Co-Founder & Head of Product at ContentQuo

  • Артём Ё

    As for contextuality… First of all, it may be more than “bilingual”. If we have a chain of languages in the localization process (RU => EN => whatever), for “whatever” target language we can take into account not only direct English source, but also Russian pre-source, so to say.
    Furthermore, when evaluating the quality of, let’s say, Frisian localized content, sometimes we can look at the corresponding content localized into other languages, and try to understand whether there is a localization error or maybe we deal with some more complicated issue, e.g. a new term in the source content that has no optimal (conventional) translation not only to Frisian but also to other languages yet.
    I won’t try to say how to organize all that 🙂 But at least when working with glossaries (not actually user-oriented content), I personally often try to keep in mind multi-lingual perspective of a term.

    • Артём Ё

      Now, about more interesting thing – about spreading this category (“contextuality”) not only in a quantitative manner (number of languages), bit also in a qualitative manner. “Unilateral vs. multilateral”?
      What I mean is that we can take into account different type of information (materials). When evaluating the quality of UA doc, we should compare the names of GUI elements with the corresponding GUI resources. And it’s not always so trivial like – “any deviation of UA doc from GUI resources is an error”. Even not speaking about mistypes in GUI resources, there is more interesting case: if the same source GUI element is localized in different ways in GUI resources and in UA doc, what if the option in UA doc is more adequate and authentic, than the option in GUI resources? Then the choice what to correct for the sake of overall content (product) quality can depend on workflow, etc.
      I hope you get what I’m trying to say and ideally – it relates more or less to the “contextuality” that you invented 🙂 Pls. let me know what you think.

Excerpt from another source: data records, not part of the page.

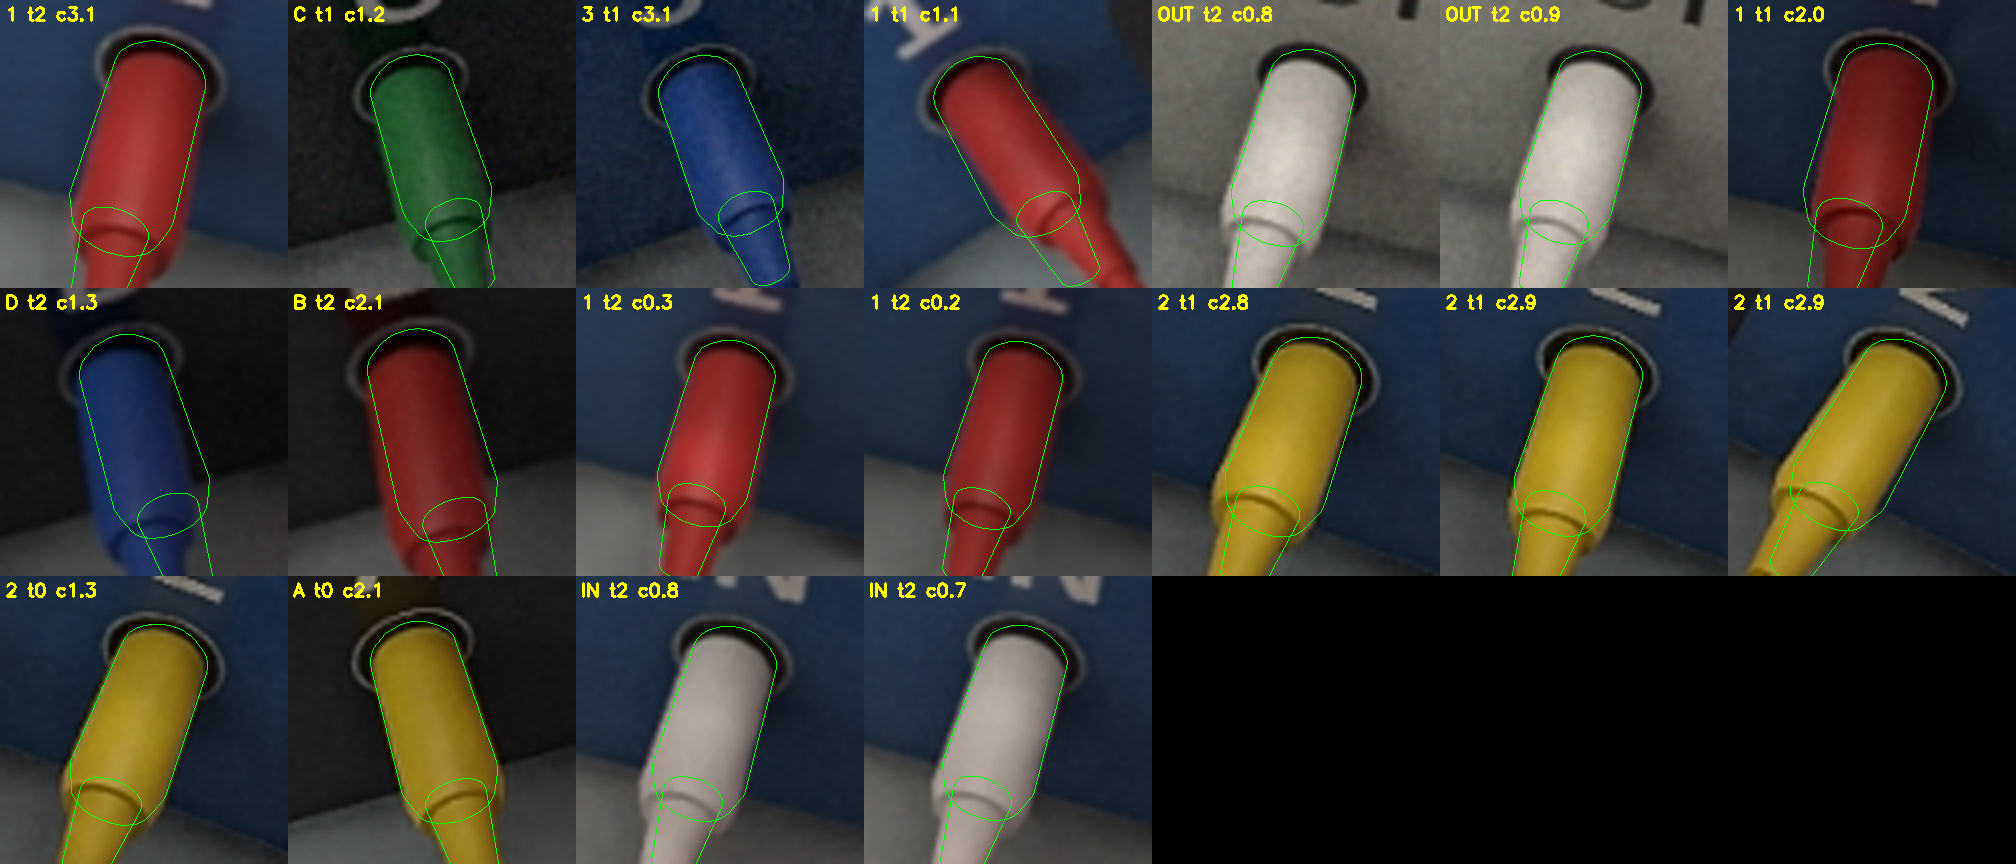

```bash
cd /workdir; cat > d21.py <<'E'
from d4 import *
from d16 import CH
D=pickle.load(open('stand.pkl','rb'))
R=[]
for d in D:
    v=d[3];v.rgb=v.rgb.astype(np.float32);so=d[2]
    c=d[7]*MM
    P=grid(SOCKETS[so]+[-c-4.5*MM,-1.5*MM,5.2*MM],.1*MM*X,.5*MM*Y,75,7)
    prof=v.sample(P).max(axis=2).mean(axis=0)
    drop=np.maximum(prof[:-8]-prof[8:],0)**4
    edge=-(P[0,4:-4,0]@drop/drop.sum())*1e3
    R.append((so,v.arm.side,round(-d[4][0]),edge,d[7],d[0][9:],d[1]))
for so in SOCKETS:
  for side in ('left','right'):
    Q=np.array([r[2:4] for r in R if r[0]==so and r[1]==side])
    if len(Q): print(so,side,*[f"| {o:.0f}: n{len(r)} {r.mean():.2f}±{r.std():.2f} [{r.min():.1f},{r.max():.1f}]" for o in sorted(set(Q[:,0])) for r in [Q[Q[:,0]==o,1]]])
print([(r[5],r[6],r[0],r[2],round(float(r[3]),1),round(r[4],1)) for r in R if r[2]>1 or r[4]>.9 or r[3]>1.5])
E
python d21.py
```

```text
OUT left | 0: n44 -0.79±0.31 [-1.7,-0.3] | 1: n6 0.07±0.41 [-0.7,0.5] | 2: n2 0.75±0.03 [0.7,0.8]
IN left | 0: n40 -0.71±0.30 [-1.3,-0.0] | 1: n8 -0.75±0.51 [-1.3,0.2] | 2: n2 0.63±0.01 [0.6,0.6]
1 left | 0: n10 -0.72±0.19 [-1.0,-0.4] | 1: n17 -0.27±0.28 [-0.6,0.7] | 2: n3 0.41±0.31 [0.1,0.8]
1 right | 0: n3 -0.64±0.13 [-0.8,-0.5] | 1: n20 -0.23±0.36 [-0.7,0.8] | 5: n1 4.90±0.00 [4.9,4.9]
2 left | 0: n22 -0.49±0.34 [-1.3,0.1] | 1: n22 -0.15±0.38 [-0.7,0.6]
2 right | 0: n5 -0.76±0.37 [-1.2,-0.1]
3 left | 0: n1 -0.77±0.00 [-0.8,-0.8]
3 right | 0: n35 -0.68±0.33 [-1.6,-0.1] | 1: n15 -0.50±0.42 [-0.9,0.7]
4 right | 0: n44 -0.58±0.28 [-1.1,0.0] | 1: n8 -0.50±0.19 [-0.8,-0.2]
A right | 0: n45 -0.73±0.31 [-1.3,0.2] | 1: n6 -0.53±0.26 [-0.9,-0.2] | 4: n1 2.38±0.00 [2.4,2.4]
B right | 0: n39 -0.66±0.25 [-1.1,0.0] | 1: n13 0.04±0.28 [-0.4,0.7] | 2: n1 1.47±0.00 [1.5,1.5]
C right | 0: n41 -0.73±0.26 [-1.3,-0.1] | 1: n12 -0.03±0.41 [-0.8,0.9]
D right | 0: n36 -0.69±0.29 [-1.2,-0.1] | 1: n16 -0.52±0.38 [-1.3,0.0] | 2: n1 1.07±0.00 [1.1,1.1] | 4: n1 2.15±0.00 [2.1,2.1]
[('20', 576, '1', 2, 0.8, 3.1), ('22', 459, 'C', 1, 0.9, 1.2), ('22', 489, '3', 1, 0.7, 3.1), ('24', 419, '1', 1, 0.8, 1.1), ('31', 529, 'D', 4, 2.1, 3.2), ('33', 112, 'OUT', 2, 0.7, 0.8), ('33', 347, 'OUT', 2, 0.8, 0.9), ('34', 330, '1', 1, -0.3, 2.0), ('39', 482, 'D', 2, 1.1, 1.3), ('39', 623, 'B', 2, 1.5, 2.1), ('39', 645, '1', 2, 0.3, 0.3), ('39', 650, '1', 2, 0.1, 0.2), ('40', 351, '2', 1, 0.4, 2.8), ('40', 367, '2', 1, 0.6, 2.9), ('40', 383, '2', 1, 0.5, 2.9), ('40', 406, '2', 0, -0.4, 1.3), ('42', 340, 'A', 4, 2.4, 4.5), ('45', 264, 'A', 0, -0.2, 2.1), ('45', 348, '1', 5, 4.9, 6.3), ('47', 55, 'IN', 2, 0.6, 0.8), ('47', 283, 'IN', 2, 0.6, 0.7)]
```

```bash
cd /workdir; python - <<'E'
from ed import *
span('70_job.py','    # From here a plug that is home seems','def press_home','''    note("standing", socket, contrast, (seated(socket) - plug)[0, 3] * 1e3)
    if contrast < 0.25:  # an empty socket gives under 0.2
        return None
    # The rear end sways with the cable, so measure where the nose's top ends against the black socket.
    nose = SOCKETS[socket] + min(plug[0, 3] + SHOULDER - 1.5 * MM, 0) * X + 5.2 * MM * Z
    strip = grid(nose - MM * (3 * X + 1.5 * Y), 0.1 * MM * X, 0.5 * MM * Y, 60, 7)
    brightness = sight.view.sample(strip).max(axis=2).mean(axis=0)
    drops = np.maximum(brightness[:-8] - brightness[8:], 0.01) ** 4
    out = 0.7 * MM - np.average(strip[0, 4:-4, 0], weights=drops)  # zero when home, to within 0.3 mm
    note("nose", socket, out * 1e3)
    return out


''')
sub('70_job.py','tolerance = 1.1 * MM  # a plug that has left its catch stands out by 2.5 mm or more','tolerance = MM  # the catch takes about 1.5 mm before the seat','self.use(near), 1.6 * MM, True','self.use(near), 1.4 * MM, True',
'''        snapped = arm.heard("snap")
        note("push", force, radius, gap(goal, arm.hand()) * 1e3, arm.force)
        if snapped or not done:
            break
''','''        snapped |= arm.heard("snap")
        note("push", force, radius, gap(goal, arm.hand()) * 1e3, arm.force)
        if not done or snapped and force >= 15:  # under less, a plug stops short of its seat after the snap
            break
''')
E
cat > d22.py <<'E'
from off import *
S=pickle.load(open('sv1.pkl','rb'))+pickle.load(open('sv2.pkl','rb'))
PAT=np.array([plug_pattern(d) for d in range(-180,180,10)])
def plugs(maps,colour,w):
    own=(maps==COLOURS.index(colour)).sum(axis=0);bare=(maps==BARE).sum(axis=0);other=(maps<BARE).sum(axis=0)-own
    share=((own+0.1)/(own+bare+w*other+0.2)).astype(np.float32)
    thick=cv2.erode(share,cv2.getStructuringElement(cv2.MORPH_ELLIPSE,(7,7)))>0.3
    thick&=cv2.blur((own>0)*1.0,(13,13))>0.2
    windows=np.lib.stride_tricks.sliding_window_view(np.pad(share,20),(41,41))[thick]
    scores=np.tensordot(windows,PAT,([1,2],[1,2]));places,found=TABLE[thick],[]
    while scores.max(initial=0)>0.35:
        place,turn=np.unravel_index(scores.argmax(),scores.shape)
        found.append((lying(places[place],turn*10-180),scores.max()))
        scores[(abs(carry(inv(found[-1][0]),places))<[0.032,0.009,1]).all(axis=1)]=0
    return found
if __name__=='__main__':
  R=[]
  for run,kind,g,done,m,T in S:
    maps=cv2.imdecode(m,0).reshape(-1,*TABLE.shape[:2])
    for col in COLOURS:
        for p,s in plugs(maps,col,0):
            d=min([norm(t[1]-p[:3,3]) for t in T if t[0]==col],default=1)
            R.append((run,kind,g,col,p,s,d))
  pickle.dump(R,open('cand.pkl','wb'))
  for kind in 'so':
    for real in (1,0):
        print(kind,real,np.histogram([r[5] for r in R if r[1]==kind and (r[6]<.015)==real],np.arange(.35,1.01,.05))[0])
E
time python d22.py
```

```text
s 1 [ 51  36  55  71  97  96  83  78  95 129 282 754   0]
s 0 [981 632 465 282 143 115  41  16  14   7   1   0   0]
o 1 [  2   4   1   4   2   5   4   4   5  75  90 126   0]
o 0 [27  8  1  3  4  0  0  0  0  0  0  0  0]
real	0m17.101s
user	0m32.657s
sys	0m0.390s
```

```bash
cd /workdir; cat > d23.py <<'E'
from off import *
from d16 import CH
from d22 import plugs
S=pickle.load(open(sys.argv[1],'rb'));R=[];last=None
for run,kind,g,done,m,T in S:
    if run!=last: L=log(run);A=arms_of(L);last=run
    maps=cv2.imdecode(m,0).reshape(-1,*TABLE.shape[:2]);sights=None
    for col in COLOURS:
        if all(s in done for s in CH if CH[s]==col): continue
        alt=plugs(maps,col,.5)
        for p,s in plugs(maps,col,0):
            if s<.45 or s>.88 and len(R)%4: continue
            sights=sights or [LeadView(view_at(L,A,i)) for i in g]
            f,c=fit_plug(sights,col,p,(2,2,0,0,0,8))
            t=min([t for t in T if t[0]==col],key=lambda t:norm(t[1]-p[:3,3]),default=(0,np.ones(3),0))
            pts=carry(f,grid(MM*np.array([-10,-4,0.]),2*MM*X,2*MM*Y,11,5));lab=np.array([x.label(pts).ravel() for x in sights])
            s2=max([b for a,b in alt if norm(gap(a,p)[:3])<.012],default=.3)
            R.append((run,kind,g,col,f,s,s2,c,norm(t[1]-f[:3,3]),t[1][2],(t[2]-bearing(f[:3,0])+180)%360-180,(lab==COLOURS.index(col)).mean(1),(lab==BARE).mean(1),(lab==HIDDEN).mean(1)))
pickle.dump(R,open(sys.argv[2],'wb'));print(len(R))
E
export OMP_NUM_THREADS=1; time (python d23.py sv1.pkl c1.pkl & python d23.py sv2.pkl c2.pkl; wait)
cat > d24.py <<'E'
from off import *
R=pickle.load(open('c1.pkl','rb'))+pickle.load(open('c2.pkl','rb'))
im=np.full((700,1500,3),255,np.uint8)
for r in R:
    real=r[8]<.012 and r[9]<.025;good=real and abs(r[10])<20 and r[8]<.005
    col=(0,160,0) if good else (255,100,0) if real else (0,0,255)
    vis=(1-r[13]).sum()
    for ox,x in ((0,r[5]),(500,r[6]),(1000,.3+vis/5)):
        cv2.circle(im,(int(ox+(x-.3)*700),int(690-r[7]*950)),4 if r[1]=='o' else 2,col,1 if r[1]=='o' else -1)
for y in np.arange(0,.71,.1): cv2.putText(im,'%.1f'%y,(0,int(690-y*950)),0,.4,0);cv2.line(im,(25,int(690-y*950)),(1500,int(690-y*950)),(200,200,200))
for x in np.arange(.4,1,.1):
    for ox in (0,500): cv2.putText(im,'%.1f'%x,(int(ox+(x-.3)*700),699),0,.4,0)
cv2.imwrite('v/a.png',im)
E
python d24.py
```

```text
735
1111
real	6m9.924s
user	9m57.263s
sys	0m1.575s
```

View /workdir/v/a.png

      • Good thinking. Language is indeed only 1 dimension of the Contextuality space (although probably the most basic one), and your suggestions to extend it to more dimensions are indeed quite fitting. Now, if we only had a simple way to depict a 5-dimensional space on a flat screen… 🙂

  • Артём Ё

    Let me also touch upon another category – “Expertise”, since you’ve presented it as “an exercise to the reader”. BTW what about a prize? 🙂

    The terminology verification can be automatic, at least partly (“machine end of Technology spectrum”, in the context of this blog).
    In my work (localization of IT security software), I often apply common glossary (of IT terms) and product-specific glossary (of terms related to specific product elements, to third-party software compatible with the product, etc.)

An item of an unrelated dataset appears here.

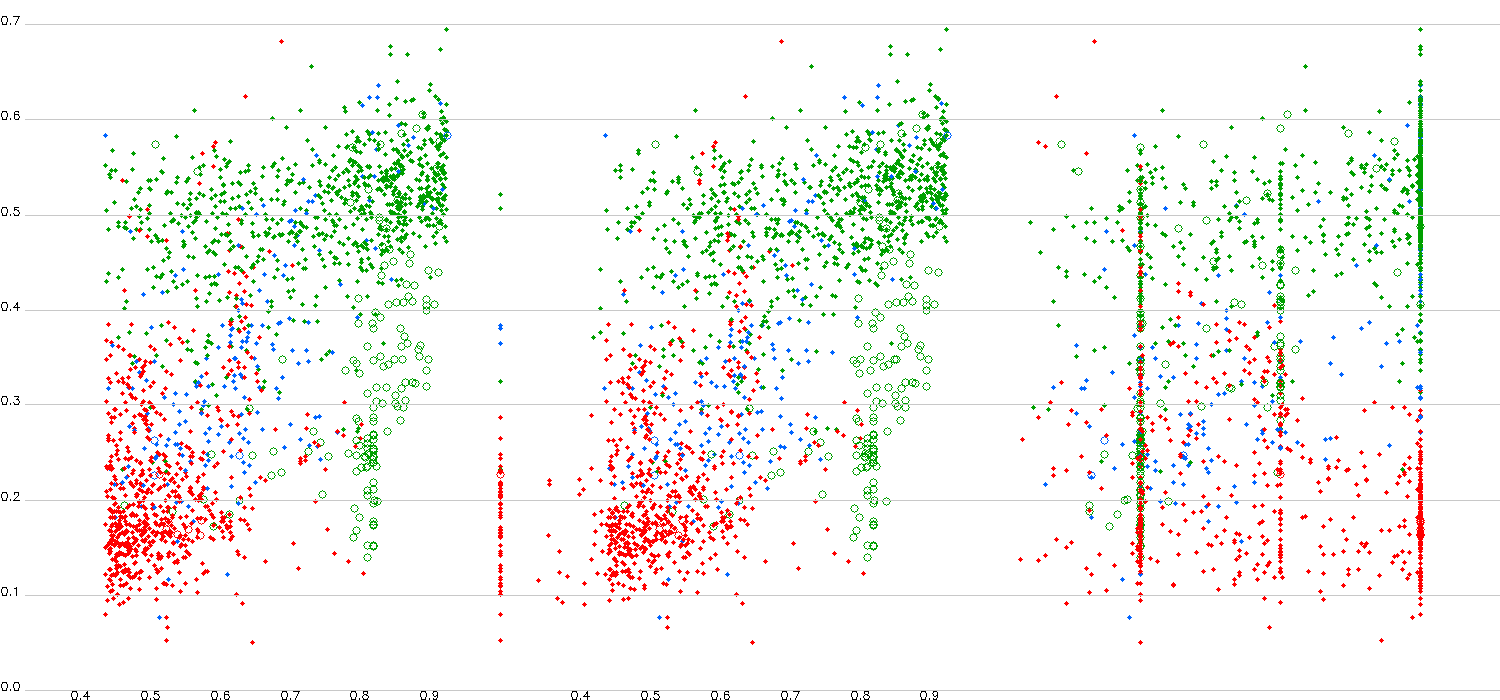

    I have a daring idea – to relate common glossary to your “Untrained” and product-specific glossary to your “Professional”. I think it’ more or less clear, so I’ll give just 1 criterion:

    common glossary is a kind of compilation from many public sources, roughly speaking (although in reality its management is much harder and manifold, believe me…)

    vs.

    product-specific glossary must take into account architectural/functional information about the product, marketing factors, GUI design, etc.

    P.S. My opposition is manifested on the “human end of Technology spectrum” as well – to create a good product-specific glossary, you must be a real expert in the corresponding product. While “IT experts” – that’s practically about all of us (at least, who read this blog) in the modern world. Well, I’m not talking about terminology management expertise right now. Anyway, this P.S. doesn’t contradict my solution attempt for the exercise.

    • Artyom, a prize is indeed most appropriate! In appreciation of your continued contributions we’ve temporarily changed the title of this blog post and included your name as an honorable mention. Just scroll up and you’ll see it.